In my paper I argue that these objections are only compelling on implausibly strong versions of the defense theory, and that we should want to integrate features of the psychodynamic account into the deficit theories in order to account for the diverse attitudinal symptoms. The way I argue this is partly by responding to the objections directly and partly by showing what a hybrid theory of AHP might look like. With respect to the former, I show that defense theories need not exclude neurological factors from playing a causal role in the condition, and furthermore, that including a neurological factor will help account for the selectivity of the anosognosia. Dual or multiple-factor theories of delusion are drawn upon in the context of deficit theories in order to explain why a delusional belief of a specific kind is formed, and there is no reason why this approach is invalid in the context of defense theories (Aimola Davies et al. 2009).

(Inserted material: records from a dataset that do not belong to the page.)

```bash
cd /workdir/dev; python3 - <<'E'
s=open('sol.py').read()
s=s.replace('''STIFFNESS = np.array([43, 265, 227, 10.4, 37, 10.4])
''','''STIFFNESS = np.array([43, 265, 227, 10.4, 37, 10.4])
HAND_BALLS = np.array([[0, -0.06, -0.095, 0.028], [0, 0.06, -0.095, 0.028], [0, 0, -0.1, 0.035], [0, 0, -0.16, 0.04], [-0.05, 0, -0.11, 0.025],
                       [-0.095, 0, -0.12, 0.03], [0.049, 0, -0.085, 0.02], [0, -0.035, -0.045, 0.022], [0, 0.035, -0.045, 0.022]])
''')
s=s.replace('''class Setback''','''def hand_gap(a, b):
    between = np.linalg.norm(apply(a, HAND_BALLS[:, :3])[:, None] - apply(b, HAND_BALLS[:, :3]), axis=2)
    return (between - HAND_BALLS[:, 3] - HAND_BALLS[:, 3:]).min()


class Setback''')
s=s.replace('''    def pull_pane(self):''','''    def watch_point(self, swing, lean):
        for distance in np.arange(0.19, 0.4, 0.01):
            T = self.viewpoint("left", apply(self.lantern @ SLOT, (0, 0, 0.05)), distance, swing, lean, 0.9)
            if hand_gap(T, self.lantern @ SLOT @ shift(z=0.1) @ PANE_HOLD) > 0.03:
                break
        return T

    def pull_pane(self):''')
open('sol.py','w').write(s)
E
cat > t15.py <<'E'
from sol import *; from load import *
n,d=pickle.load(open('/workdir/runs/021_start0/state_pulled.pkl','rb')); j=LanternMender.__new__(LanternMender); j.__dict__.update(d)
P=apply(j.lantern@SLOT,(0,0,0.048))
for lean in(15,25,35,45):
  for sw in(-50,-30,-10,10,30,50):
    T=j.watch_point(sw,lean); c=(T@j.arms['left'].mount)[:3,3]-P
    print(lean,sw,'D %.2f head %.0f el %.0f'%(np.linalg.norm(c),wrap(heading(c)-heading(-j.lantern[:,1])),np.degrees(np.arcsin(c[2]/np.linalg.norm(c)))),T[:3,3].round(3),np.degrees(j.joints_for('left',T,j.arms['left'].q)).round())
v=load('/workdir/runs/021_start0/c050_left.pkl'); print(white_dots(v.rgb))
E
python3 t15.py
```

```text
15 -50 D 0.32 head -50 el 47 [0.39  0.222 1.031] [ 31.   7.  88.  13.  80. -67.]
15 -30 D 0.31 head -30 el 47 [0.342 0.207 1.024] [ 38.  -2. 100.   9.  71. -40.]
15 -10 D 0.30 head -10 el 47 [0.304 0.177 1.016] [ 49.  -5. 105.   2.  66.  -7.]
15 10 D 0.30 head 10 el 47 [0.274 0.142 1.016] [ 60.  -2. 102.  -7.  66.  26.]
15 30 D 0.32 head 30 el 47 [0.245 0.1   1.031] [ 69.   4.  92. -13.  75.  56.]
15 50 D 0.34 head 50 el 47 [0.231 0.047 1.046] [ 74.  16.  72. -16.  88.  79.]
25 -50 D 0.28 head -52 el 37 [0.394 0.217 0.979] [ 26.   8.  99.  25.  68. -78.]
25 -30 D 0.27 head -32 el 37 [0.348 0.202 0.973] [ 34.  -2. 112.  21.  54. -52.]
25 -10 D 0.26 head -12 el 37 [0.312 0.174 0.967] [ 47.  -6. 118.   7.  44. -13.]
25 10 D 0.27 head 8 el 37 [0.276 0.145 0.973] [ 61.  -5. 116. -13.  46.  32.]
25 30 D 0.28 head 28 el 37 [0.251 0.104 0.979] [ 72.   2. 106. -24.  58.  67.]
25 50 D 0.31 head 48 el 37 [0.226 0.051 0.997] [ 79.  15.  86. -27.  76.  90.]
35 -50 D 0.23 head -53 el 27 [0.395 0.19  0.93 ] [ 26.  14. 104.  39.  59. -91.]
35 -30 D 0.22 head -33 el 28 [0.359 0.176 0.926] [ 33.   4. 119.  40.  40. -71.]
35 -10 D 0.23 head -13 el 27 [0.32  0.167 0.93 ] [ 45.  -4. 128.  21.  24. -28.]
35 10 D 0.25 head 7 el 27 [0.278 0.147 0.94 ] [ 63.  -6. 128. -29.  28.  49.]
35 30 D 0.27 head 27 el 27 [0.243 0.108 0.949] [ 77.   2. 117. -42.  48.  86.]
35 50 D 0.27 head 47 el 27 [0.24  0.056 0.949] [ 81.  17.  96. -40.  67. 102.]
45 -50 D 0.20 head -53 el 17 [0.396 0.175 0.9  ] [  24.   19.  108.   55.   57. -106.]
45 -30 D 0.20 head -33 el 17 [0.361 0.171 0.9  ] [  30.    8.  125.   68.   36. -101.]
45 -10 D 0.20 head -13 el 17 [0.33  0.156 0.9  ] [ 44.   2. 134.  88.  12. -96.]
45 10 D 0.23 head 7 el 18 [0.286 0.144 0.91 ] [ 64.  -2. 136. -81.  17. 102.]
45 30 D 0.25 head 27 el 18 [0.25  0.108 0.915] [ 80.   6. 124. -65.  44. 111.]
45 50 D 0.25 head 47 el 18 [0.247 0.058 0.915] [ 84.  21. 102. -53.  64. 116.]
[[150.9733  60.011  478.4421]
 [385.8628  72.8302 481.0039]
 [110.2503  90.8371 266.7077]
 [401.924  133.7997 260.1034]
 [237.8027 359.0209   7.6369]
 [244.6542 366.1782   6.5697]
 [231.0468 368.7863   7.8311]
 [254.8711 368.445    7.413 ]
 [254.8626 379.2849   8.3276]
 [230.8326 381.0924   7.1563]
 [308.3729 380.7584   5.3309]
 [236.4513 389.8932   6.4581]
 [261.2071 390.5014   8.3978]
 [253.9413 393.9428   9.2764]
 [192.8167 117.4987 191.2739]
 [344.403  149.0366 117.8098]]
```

With respect to the latter, I discuss the work of Fotopoulou (2013) and Turnbull et al. (2014), who make sense of deficit accounts for anosognosia within a predictive coding framework and in terms of emotion regulation. In this framework, motor commands are construed as prior beliefs in a hierarchical generative model which drive action by causing the selective sampling of the appropriate sensory (e.g., proprioceptive) states. Fotopoulou suggests that AHP can be understood under a predictive coding framework in terms of prior beliefs about the state of the body being given an aberrantly strong weighting, such that they aren’t updated when they encounter prediction error. Turnbull et al. (2014) also suggest that this recalcitrance of prior beliefs is associated with the regression to a (both spatially and emotionally) egocentric view of the world, such that the patient has trouble becoming aware of facts that are emotionally unpleasant.
There are two features of their mechanism sketches which are particularly amenable to defense theories. The first is that—given the interpretation in this framework of conative states as prior beliefs—there is no great problem in understanding how conative states could influence belief formation. That is because the difference between doxastic and conative representations is one of degree rather than kind: a representation is conative to the extent that it drives action rather than perception, but this can change depending on its overall role in the economy of prediction-error minimisation. So conative states can interact with belief formation processes in just the same way that doxastic states can. The second is that it allows for some individual variability in the way that the deficit is denied (e.g., anosodiaphoric vs. misoplegic strategies) since it leaves a role for individual variability in the premorbid prior beliefs which become recalcitrant.
The move away from explanations in terms of motivated defense is premature, given the power of this style of explanation for the attitudinal distortions associated with AHP. It is just that we need to be serious about understanding how these processes might work at the level of mechanism, and work out how the associated hypotheses can be made empirically tractable.